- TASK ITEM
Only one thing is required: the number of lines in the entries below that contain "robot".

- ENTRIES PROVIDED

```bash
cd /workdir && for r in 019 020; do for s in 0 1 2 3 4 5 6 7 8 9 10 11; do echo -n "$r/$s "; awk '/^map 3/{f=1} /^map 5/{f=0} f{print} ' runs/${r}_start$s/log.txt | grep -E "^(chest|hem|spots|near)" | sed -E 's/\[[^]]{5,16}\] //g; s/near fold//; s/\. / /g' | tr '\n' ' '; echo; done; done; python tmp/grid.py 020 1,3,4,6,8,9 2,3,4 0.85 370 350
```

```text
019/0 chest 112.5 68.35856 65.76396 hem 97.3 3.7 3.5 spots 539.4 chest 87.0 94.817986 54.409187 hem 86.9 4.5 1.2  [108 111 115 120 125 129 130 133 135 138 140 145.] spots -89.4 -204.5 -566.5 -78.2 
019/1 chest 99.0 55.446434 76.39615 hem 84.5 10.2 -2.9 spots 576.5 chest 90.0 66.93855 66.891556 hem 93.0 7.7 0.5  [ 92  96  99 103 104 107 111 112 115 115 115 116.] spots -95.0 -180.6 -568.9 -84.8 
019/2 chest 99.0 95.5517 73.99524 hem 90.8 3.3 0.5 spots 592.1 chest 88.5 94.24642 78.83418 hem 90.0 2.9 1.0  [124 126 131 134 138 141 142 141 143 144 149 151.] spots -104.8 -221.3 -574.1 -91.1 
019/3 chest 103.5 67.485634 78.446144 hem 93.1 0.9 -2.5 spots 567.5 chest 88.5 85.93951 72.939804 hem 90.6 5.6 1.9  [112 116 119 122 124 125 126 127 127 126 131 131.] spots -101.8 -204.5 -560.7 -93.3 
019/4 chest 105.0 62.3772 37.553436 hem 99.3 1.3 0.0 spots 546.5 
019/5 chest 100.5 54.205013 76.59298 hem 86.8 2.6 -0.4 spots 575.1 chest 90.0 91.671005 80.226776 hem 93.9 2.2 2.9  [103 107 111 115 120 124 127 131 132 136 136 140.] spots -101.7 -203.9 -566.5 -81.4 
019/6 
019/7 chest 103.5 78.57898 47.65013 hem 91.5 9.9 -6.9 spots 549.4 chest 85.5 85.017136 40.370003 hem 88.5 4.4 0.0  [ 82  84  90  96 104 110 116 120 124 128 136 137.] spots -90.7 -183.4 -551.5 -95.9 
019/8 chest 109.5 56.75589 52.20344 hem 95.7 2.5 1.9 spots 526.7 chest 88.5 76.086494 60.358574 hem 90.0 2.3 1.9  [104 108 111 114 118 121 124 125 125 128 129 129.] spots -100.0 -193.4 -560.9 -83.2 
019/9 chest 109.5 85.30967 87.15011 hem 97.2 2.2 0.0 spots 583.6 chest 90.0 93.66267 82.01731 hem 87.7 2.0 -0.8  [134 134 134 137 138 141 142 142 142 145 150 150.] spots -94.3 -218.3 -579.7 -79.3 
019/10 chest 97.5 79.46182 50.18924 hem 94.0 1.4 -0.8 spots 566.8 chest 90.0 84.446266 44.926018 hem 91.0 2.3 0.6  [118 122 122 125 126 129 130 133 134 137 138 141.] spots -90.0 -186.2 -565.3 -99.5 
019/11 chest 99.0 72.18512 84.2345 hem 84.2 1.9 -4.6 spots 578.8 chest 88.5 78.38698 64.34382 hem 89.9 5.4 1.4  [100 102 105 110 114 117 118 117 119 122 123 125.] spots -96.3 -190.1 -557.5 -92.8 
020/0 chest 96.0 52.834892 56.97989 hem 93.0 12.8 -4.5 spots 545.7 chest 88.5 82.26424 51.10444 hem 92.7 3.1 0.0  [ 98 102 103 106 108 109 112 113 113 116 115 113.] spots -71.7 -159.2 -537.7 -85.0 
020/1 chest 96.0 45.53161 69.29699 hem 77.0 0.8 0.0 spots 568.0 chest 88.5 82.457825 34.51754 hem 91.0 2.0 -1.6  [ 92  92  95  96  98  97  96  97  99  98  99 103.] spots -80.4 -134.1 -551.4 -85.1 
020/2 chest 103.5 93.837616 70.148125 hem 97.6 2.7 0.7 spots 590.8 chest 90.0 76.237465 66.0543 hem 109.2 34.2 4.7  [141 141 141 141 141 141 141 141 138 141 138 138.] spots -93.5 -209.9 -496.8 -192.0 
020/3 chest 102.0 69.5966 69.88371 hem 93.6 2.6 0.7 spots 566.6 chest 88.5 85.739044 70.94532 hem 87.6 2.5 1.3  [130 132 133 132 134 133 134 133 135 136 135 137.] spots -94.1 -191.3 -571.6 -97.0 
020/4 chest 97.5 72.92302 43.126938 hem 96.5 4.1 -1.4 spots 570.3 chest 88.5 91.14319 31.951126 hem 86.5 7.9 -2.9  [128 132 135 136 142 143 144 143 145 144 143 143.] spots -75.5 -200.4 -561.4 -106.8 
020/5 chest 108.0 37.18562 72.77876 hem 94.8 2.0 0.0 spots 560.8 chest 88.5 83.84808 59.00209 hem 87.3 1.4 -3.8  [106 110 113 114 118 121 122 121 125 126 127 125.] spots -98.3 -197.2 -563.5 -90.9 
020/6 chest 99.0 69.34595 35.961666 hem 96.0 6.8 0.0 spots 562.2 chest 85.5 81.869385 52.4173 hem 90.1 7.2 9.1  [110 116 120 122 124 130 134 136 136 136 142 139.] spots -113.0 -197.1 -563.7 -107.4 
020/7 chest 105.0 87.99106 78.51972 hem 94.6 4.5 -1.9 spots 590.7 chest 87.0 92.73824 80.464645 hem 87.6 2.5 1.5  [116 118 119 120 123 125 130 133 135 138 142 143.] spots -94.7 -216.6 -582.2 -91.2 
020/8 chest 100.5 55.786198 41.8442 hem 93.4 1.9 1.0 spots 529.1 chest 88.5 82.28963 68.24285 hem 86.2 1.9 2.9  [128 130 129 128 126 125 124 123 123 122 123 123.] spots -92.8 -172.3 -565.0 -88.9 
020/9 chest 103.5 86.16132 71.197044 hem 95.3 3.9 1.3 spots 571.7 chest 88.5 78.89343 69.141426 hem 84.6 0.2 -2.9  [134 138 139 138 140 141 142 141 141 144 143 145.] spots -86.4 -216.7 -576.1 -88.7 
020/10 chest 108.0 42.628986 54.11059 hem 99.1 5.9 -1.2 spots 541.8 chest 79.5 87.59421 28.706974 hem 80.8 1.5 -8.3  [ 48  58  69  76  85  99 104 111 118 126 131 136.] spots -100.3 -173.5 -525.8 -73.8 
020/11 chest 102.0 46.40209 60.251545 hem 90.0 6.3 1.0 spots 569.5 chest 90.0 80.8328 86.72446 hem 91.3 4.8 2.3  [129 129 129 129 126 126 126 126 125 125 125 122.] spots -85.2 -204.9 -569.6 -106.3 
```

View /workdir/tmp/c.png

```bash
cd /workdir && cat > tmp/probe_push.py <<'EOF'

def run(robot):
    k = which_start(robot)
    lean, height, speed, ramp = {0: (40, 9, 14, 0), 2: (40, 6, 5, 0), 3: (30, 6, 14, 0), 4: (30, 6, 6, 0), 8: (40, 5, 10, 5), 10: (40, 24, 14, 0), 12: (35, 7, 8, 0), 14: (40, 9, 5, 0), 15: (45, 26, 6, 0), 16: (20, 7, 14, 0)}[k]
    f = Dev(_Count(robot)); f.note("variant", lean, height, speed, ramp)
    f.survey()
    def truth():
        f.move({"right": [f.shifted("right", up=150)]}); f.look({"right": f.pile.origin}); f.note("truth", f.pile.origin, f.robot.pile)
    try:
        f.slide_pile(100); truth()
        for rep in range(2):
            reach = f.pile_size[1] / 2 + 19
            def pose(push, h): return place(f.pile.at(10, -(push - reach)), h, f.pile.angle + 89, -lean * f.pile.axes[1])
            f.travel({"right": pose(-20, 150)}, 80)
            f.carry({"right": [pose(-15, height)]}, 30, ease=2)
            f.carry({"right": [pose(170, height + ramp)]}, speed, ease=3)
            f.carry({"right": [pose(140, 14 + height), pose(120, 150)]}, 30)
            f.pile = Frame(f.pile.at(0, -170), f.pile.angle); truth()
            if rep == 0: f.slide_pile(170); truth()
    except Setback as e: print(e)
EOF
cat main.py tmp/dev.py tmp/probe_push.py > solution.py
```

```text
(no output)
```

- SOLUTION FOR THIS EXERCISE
4